The woman said something I could not hear, and the slender man told her, "You didn't have to come, Thea. How would it look to the others if I took none of the risks?" He and the heavy man grunted as they pulled, and I saw something white appear at their feet. They bent to lift it. As though an amschaspand had touched them with his radiant wand, the fog swirled and parted to let a beam of green moonlight fall. They had the corpse of a woman. Her hair, which had been dark, was in some disorder now about her livid face; she wore a long gown of some pale fabric.
"You see," the heavy man said, "just as I told you, Liege, Madame, nineteen times of a score there's nothin' to it. We've only to get her over the wall now."
The words were no sooner out of his mouth than I heard someone shout. Three of the volunteers were coming down the path over the rim of the dale. "Hold them off, Liege," the heavy man growled, shouldering the corpse. "I'll take care of this, and get Madame to safety."
"Take it," Vodalus said. The pistol he handed over caught the moonlight like a mirror.
The heavy man gaped at it. "I've never used one, Liege..."

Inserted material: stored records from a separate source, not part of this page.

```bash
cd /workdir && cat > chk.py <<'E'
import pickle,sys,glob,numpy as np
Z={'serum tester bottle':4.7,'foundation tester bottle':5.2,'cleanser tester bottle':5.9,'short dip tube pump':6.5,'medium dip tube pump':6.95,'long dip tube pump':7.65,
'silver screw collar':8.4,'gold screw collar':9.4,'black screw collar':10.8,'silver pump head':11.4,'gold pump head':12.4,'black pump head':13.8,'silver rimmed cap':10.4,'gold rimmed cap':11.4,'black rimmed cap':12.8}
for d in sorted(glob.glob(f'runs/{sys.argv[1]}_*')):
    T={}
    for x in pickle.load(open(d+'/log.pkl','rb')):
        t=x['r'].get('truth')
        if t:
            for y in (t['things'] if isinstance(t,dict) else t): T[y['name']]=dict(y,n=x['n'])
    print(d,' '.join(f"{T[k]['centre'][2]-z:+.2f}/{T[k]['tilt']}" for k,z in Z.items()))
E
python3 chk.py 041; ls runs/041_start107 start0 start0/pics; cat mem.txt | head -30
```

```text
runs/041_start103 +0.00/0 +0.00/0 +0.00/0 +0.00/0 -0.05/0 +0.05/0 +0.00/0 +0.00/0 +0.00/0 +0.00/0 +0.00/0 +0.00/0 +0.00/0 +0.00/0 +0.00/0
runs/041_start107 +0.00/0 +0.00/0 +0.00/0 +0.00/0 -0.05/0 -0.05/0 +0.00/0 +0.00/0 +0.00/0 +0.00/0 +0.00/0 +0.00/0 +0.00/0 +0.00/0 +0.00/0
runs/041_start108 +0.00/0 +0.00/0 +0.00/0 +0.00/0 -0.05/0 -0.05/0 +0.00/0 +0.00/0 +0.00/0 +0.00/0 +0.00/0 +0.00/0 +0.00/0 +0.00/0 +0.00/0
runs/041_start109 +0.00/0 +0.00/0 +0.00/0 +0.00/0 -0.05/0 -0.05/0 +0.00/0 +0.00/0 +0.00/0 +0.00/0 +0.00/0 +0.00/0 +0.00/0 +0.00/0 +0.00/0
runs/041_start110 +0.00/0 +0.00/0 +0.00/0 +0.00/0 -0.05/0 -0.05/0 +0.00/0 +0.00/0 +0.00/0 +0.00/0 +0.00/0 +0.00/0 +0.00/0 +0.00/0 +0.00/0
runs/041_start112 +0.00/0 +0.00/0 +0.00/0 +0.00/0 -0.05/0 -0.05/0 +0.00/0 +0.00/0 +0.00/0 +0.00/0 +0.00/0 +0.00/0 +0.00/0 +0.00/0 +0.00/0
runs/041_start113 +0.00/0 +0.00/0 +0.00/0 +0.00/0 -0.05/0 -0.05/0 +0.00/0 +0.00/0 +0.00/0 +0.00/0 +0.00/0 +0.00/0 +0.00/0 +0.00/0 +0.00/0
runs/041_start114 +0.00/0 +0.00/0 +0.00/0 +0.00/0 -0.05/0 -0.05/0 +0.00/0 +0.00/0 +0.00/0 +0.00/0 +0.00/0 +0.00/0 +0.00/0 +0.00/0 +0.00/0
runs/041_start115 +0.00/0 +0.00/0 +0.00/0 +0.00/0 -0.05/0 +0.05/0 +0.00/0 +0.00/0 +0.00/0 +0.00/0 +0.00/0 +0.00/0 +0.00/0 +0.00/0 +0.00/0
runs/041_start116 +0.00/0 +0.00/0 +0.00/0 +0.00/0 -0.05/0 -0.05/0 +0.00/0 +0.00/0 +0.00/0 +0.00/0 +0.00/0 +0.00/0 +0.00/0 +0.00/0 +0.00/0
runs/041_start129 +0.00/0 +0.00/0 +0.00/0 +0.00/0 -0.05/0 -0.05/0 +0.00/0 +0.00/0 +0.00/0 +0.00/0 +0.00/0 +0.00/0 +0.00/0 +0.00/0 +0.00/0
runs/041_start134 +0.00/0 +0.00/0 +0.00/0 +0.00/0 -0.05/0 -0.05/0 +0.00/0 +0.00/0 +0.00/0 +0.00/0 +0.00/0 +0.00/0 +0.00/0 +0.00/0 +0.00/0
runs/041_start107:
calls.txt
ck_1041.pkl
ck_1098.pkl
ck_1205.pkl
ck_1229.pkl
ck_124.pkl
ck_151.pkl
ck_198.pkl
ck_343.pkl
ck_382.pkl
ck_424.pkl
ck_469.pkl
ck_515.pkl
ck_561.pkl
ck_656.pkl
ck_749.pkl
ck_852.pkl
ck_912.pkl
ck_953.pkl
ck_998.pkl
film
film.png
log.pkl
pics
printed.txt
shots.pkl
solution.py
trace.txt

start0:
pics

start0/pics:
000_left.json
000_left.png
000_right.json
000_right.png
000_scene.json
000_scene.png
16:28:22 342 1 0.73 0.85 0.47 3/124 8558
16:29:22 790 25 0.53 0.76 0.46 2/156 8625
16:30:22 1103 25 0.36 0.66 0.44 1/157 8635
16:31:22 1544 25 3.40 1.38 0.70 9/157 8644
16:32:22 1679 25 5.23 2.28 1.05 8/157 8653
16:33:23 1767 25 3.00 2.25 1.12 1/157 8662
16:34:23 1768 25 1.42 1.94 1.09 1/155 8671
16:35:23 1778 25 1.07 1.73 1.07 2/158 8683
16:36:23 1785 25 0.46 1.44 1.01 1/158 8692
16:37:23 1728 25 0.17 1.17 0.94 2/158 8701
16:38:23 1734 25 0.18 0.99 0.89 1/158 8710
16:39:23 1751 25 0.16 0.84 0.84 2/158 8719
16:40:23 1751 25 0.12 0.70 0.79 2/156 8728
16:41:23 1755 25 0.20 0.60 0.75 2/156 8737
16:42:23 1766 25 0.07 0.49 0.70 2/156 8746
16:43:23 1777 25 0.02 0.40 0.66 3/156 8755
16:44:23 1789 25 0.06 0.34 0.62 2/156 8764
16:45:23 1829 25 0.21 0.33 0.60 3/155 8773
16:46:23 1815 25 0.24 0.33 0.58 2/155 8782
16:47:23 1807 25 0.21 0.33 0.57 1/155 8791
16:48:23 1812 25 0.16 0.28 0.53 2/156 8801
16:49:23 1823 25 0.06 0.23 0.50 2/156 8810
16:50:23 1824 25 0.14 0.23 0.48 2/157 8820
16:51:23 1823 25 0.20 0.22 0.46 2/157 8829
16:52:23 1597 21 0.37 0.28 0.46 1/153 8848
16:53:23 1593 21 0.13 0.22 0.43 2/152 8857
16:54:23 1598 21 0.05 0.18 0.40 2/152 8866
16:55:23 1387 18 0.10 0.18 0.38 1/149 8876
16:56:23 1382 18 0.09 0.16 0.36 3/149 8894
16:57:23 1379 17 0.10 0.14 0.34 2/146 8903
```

"Take it, you may need it." Vodalus stopped, then rose holding what appeared to be a dark stick. There was a rattle of metal on wood, and in place of the stick a bright and narrow blade. He called, "Guard yourselves!"
As if a dove had momentarily commanded an arctother, the woman took the shining pistol from the heavy man's hand, and together they backed into the fog.
The three volunteers had hesitated. Now one moved to the right and another to the left, so as to attack from three sides. The man in the center (still on the white path of broken bones) had a pike, and one of the others an ax.
The third was the leader Drotte had spoken with outside the gate. "Who are you?" he called to Vodalus, "and what power of Erebus's gives you the right to come here and do something like this?"
Vodalus did not reply, but the point of his sword looked from one to another like an eye.
The leader grated, "All together now and we'll have him." But they advanced hesitantly, and before they could close Vodalus sprang forward. I saw his blade flash in the faint light and heard it scrape the head of the pike--a metallic slithering, as though a steel serpent glided across a log of iron. The pikeman yelled and jumped back; Vodalus leaped backward too (I think for fear the other two would get behind him), then seemed to lose his balance and fell.
All this took place in dark and fog. I saw it, but for the most part the men were no more than ambient
shadows--as the woman with the heart-shaped face had been. Yet something touched me. Perhaps it was Vodalus's willingness to die to protect her that made the woman seem precious to me; certainly it was that willingness that kindled my admiration for him. Many times since then, when I have stood upon a shaky platform in some marketplace square with Terminus Est at rest before me and a miserable vagrant kneeling at my feet, when I have heard in hissing whispers the hate of the crowd and sensed what was far less welcome, the admiration of those who find an unclean joy in pains and deaths not their own, I have recalled Vodalus at the graveside, and raised my own blade half pretending that when it fell I would be striking for him.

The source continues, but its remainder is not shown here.